Ayres delivered the Hub as a teenager. His route was west of the University of Nebraska at Kearney campus and stretched along U.S. Highway 30, which Kearney residents at the time called the “Seedling Mile” because it was Kearney’s first paved section of the Lincoln Highway.

Just as street names and the landscape of Kearney changed, so did the manner in which newspapers were produced. Ayres’ interest in photography provided him a valuable skill as newspapers evolved from pages with mostly headlines and text into more visual formats with lots of photos.

Ayres wrote that when he became publisher, veteran Hub Editor Ed Chittenden wouldn’t allow him in the newsroom because he couldn’t spell. However, Chittenden did allow Ayres to carry a camera for the newsroom, a bulky Speed Graphic.

“He (Chittenden) wanted to make use of the photo skills that Frank Raasch, a local dentist, had taught me as a teenager. That camera was so big I almost had to use two hands to lift it.”

Ayres said collecting photos for the Hub allowed him to build a massive file of 15,000 to 20,000 images. Some of those now are stored at the Nebraska State Historical Society.

According to a 1999 interview, Ayres was about 10 years old when Raasch talked to his young dental patient about photography and planted the seed for a lifelong interest. The boy turned the family’s only bathroom into a darkroom. Later, when he was a bomber pilot for the U.S. Army Air Corps in World War II, Ayres occasionally sneaked a camera along on bombing missions.

He said the wartime images were real conversation starters after the war.

“The photos were great years later at reunions.”

He returned to Kearney after the war and started a flying business with a friend while he finished college. “I took a few more pictures from the air,” he said. “It started an interest because it was fun.”

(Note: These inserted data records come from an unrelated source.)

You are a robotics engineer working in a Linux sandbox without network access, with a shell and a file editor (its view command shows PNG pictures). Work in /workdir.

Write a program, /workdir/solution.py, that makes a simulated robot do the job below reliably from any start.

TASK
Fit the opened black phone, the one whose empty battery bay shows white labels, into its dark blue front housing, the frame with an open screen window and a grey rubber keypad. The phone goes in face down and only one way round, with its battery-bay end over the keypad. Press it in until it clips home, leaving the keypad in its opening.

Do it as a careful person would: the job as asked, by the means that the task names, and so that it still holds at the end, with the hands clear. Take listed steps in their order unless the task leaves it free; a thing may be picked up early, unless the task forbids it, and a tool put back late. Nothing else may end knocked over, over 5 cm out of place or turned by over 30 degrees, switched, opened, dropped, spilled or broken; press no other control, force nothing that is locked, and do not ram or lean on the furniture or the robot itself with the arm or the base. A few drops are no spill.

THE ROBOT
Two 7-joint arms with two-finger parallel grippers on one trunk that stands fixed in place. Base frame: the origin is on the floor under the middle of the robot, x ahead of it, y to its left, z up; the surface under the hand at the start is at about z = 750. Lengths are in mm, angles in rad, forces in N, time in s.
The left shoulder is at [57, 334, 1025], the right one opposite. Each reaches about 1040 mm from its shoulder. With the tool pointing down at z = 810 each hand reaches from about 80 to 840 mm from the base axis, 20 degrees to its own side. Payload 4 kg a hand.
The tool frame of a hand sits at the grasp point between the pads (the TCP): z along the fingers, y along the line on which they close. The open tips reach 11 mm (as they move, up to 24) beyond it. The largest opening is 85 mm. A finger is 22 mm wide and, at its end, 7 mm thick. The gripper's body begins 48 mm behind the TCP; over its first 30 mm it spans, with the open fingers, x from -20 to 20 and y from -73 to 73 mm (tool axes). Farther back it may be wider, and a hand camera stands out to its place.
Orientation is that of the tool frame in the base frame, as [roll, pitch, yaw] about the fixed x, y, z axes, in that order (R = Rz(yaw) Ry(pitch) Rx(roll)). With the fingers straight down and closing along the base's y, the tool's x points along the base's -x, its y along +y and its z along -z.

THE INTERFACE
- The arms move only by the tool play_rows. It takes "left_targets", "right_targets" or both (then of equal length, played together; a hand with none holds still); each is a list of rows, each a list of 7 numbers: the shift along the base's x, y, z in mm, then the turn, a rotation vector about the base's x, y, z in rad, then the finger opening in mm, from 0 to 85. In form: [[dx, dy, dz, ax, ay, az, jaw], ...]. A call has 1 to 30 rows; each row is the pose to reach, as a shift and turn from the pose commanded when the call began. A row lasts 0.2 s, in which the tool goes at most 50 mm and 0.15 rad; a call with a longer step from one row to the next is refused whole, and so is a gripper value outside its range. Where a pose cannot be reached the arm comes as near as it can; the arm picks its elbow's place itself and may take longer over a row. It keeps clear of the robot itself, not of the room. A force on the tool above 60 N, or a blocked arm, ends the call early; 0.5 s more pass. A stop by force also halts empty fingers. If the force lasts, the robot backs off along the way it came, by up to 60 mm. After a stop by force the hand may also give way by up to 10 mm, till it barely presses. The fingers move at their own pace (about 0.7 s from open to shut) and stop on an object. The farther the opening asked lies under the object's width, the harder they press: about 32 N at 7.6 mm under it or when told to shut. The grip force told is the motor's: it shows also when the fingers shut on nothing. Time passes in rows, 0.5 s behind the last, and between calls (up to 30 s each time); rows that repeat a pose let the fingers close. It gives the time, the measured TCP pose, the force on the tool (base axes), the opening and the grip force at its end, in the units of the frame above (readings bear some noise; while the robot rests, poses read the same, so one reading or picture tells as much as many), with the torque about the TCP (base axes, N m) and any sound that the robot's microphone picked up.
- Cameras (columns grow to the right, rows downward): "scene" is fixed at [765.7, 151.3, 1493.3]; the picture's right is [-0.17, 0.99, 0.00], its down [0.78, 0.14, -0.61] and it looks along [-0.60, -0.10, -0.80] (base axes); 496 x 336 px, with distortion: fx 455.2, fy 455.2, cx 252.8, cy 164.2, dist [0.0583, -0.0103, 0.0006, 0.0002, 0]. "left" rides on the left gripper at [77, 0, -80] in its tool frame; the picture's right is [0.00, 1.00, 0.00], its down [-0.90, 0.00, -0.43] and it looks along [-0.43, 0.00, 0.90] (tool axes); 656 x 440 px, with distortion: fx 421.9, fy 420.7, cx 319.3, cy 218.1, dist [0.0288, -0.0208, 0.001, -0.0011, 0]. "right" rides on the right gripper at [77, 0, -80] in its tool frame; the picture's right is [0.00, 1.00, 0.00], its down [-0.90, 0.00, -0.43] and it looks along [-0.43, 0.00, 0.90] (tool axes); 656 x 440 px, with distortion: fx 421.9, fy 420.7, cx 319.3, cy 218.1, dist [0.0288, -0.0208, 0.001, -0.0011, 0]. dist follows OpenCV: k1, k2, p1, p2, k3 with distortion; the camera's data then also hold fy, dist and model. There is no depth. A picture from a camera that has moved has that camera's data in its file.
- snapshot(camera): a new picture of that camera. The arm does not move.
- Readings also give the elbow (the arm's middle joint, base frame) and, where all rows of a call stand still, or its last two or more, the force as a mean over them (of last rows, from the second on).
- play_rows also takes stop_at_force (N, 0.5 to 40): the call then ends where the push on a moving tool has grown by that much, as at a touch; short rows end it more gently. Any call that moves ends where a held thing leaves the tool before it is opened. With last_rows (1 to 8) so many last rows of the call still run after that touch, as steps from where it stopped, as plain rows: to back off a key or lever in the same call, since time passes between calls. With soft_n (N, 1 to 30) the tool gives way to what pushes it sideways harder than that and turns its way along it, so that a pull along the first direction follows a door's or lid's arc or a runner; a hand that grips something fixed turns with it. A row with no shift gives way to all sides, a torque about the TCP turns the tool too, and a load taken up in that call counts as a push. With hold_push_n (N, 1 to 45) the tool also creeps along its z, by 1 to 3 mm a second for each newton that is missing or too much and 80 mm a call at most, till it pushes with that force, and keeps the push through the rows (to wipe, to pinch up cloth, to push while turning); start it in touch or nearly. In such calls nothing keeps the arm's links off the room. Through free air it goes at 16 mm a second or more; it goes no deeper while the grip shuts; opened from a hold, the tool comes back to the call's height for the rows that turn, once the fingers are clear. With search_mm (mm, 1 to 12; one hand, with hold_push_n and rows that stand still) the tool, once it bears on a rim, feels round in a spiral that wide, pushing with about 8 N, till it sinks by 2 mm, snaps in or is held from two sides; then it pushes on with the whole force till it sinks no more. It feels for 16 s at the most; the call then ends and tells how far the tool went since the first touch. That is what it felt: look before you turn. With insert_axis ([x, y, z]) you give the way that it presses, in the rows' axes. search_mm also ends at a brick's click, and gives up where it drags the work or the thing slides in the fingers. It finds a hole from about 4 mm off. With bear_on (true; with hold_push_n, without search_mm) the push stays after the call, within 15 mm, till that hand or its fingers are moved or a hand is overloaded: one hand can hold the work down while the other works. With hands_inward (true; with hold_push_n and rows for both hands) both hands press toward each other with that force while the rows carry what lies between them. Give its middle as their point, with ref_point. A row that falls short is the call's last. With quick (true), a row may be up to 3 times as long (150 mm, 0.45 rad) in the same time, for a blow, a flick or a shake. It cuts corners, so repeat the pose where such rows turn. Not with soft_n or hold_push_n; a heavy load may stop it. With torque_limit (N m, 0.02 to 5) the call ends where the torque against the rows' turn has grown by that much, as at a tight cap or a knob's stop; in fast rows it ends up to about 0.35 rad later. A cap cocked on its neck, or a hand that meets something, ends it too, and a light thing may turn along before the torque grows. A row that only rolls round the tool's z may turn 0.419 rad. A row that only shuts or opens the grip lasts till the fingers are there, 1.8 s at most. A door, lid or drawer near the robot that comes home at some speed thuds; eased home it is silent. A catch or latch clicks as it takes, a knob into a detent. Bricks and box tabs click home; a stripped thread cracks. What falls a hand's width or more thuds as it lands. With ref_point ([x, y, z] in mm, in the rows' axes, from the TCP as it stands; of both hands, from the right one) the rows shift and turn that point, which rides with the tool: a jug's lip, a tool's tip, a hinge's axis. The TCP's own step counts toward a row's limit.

After earning a business and finance degree at the University of Colorado, Ayres joined the Hub in 1951 as circulation manager. When he wasn’t supervising carriers, he often was aloft, collecting news photos, sometimes of fires or train wrecks, and frequently shooting aerial images of the city below.

When Ayres began as circulation manager, Kearney’s population was a little more than 12,000. Today, 63 years later, the city has grown to 32,000.

The Hub published two books of Ayres’ aerial photos. The first “Kearney from the Sky” rolled off the press in 1999 and featured 104 photos from the 1950s to 1990s.

“This is a unique record for Kearney because of Bob’s interest in photography and being a pilot,” said Steve Chatelain, Hub publisher from 1993 to 2012. He worked with Ayres on the two “Kearney from the Sky” books.

The latest edition with 140 photos was published in 2012 and still is selling at bookstores in Kearney.

“Kearney is surely among only a few communities that can chart their growth with a comprehensive record of aerial photos,” Chatelain said in a 2012 interview about the book.

Ayres said in 2012 his photos of homes, schools, businesses and streets show “how the town was developed, where people live. Now, Google gives us pictures, but back then, there was no Google.”

City officials have used Ayres’ work. His photos hang in banks, in Kearney City Hall, at the Kearney Public Library and at UNK.

“This was just my hobby, but I ended up making a historical record that will be useful to the city,” Ayres said.

In 1965, Ayres became general manager, and then chairman of the board of the Hub in 1970. He was publisher until late 1984 when The Omaha World-Herald Co. purchased the Hub.

Ayres was active in civic affairs during his career. He served many years on the Good Samaritan Hospital Board of Directors and played a role in the drive to purchase Kearney’s old post office to house the Museum of Nebraska Art. Among his interests in recent years was the development of Spillway Park near UNK.